Gov. Rick Perry is packin’ heat, figuratively and maybe literally, with a double-digit lead in polling over presumptive frontrunner Mitt Romney and Iowa straw-poll winner Rep. Michele Bachmann, just a few days after officially entering the 2012 GOP race for president.
The Rasmussen poll of likely Republican and unaffiliated voters, the first national poll after the Ames debate, the Iowa straw poll, and Perry’s announcement, shows the Texas governor with 29 percent support versus 18 percent for Romney and 13 for Bachmann. Sixteen percent are undecided. Perry scores highest among both men and women, wins all but one age demographic, and leads among both Tea Party and non–Tea Party voters. In this group 69 percent view him favorably and 38 percent very favorably. And Perry scores higher in positive intensity than Bachmann and Romney, according to Gallup.
What had been a bit of a sleepy GOP 2012 lineup just got a whole lot more interesting. As chief executive of Texas, the state leading the nation in private-sector job growth, Perry is already laying some pretty good smack on Romney. When the former Massachusetts governor questioned Perry’s “real economy” experience, Perry responded: “I was in the private sector for 13 years after I left the Air Force. You know, I wasn’t on Wall Street, I wasn’t working at Bain Capital, but the principles of the free market—they work whether you’re in a farm field in Iowa or whether you’re on Wall Street.” And when asked again to respond to the jab from Romney, Perry fired back, “I’m thinking Texas is the real economy.”
But Perry has been gracious to Bachmann, calling her “a ball of fire for one thing” (that’s a compliment), before adding, “though we didn’t get the chance to shake hands,” a gentle reminder of her stage-managed appearance at the Lincoln Day dinner in Waterloo, Iowa, where Perry ran retail circles around the hometown girl.
However, there is no question who his real opponent is in the battle of ideas: President Obama.
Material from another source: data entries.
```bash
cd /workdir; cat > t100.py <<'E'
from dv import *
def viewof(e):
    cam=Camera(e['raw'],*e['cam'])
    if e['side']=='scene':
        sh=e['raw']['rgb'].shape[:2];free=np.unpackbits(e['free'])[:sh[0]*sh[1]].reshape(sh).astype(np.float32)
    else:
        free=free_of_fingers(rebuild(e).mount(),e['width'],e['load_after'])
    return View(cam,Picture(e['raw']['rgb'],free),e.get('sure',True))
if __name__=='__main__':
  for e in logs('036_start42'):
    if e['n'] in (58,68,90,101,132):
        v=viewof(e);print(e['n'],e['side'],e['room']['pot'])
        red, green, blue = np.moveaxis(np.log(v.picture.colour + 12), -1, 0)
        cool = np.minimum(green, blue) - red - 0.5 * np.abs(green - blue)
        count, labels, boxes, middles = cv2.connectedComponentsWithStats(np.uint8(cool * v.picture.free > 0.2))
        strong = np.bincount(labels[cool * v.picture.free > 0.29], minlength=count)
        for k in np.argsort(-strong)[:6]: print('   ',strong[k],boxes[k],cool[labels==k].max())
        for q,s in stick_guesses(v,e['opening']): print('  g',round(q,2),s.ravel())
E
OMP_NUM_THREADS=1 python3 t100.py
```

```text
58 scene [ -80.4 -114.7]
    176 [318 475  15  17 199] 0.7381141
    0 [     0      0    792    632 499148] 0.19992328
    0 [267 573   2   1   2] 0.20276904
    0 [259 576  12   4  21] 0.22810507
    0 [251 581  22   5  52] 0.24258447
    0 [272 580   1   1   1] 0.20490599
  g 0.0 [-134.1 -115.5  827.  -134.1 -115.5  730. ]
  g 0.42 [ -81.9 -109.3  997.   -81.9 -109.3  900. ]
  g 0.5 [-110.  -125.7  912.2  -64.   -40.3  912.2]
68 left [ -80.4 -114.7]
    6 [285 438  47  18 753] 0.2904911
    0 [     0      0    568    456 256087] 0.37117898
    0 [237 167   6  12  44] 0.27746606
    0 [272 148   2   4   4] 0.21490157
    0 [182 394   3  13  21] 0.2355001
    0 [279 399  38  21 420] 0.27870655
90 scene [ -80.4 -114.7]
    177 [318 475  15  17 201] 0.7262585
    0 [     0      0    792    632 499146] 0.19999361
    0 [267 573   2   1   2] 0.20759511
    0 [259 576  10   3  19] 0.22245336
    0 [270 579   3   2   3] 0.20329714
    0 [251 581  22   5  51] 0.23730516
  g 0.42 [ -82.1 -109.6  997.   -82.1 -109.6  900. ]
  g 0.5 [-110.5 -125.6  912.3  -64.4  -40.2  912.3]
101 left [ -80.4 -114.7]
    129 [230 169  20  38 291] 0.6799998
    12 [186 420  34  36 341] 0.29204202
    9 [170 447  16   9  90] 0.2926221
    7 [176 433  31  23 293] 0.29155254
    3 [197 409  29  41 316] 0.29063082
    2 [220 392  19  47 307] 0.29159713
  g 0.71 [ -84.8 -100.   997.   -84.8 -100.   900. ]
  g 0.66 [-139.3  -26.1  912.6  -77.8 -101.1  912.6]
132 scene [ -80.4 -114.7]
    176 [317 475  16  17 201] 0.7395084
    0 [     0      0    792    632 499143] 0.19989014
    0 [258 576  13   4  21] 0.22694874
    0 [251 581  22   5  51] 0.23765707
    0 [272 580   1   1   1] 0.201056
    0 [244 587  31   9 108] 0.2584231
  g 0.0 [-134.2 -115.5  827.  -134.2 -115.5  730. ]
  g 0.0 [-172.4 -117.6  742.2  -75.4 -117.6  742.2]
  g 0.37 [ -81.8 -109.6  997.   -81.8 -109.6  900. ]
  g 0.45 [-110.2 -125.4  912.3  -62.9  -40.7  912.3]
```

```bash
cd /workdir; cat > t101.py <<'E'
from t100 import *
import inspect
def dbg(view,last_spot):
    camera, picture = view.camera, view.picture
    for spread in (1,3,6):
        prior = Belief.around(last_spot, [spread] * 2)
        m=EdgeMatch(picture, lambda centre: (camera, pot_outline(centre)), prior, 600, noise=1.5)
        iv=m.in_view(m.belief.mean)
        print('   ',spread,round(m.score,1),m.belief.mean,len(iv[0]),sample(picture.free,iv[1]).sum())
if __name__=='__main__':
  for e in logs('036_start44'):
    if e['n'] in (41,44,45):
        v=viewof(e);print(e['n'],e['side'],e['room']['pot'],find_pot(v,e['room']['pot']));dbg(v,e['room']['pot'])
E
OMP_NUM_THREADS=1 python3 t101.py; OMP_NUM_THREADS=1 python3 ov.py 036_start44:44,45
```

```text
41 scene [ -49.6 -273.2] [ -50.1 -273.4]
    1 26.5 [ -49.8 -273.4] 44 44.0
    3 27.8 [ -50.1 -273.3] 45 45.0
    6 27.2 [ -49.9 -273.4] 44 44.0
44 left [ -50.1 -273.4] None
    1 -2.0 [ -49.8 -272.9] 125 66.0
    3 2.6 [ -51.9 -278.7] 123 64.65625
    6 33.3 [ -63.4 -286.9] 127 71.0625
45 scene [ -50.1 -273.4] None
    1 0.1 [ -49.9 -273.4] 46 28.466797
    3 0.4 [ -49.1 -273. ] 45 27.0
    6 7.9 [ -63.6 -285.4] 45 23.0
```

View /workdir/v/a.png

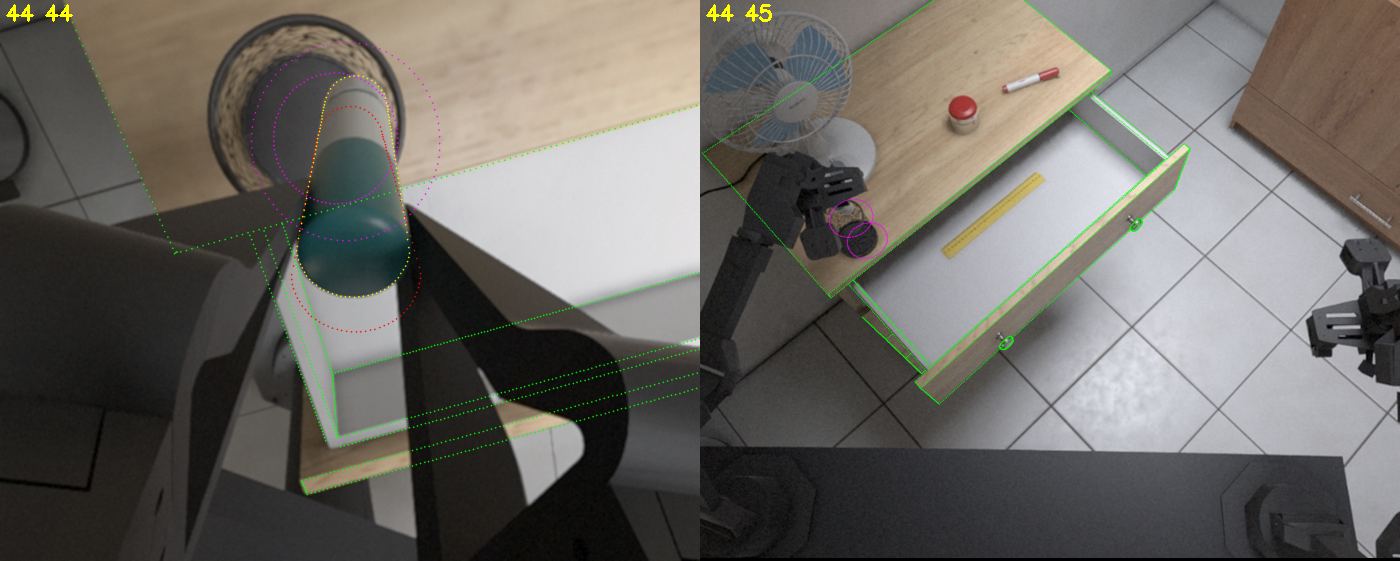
And he is taking the fight to him on jobs and the economy, saying: “I hope I’m President Obama’s worst nightmare. He’s the real problem here. It’s his policies. It’s his EPA administrator. It’s his people that he’s put in place that are strangling America with their regulations, with their debt. And Americans have had enough.” Perry is calling for a moratorium on all new regulations “to get America working again.”
While brash, Perry is a skilled retail politician adept at striking populist chords among the masses. Charming and disarming on his first few days out on the trail, he is proving he can work a room of voters like no others currently in the GOP race. And though he does not back down when challenged by the media, Perry has admitted he was wrong on two decisions in Texas, seen as venal sins by some conservatives: his support for a Trans-Texas Corridor that involved private contractors, eminent domain, and tolls, and an opt-out rather than opt-in mandate for an HPV vaccine for young girls. “Here’s what I learned,” Perry explained when challenged on the campaign trail in Iowa. “When you get too far out in front of the parade they will let you know ... I don’t always get it right, but I darn sure listen.” Unusual for politician to admit a mistake, and then to learn from it.
While Perry is stealing headlines this week, Bachmann still has to prove to the media that she is not crazy, and Rep. Ron Paul still has to prove his second-place finish in Iowa makes him a serious contender.
Meanwhile, Obama continues to play the blame game—this time, headwinds and Congress, not George W. Bush—while yearning for the days of Walter Cronkite. He’s not too far off. Cronkite’s last broadcast was March 6, 1981. And it does feel like 1980 all over again. Malaise may mar the sitting president’s reelection plans, and Perry may play Ronald Reagan to Romney’s George H.W. Bush to Obama’s Jimmy Carter.
There is a fire raging within the base of the GOP, and Rick Perry knows how to fan the flames, as he did with his “treasonous” remarks Monday about the Fed. The key will be to see whether he has the discipline and a modicum of moderation to keep the blaze from getting out of control and burning down the GOP house on the long road to the general election.